Ben Carpenter entscheidet sich also. Er folgt nicht der Fährte, sondern reitet geradewegs dorthin zurück, wo er die Antilope schoss und die Spur des Reiters aus der Furt führen sah.
Es sind drei bis vier Meilen Weg, und er beeilt sich sehr und mutet seinem müden Pferd eine Menge zu.
Doch als er dann den Ort erreicht, da muss er erkennen, dass er dem Frauenräuber den Rückweg nicht mehr verlegen kann. Obwohl der Bursche einen Umweg machte und gewiss einige Zeit verlor, seine eigene Fährte zu verwischen, ist er schon wieder durch die Furt geritten und irgendwo auf der anderen Seite des Creeks.
Carpenter erkennt das an den Spuren. Nur sind diesmal die Hufabdrücke noch deutlicher, weit tiefer. Barbra wiegt mit der Kleidung gewiss mehr als hundertzehn Pfund. Also müssen die Hufabdrücke tiefer sein.
Er reitet hinüber und hält seinen Revolver bereit. Denn er muss damit rechnen, dass der Bursche seine Fährte beobachtet.
Aber es kracht kein Schuss, kommt keine Kugel.
Carpenter ist sicher, dass er nur wenige Minuten hinter dem Frauenräuber ist.
Doch sein altes Pferd ist ohnehin schon müde. Wenn die Verfolgung über viele Meilen geht, wird er gewiss weiter zurückfallen.
☆☆☆
Als Barbra wieder zur Besinnung kommt, wird ihr das Schreckliche ihrer Lage sofort wieder bewusst.

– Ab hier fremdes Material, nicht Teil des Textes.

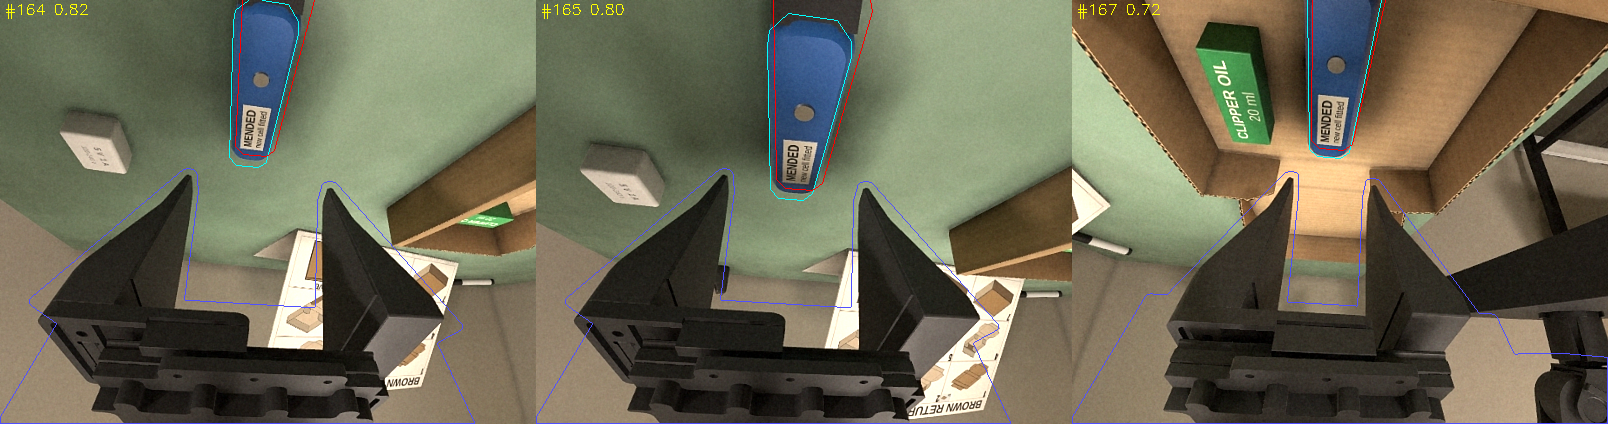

Es ist ein verborgener Pfad durch wilde Hügel, tiefe Schluchten aus Sandgestein und durch Espen- und Fichtenwälder.
Dann reiten sie plötzlich in einen kleinen Kessel zwischen wilden Hügeln und vor eine Hütte, die halb in den Hügelhang hineingebaut wurde und ein Dach aus Grasboden hat.
Der Mann hinter ihr stößt einen wilden Schrei aus – voller Freude und so wie ein großer Sieger.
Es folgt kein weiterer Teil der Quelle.